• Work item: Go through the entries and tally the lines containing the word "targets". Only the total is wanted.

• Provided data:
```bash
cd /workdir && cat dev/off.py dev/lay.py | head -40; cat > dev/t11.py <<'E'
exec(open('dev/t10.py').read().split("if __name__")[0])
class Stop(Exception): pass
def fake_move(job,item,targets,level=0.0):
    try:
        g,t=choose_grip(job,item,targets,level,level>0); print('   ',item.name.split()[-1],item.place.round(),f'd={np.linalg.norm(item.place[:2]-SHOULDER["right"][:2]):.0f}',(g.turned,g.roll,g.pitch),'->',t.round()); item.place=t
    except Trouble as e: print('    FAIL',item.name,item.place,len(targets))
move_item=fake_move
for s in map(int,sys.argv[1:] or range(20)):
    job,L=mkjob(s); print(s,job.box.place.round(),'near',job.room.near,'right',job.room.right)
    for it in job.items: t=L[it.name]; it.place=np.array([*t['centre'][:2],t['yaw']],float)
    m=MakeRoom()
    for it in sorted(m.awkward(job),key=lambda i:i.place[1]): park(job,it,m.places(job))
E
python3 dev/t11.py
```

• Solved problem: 3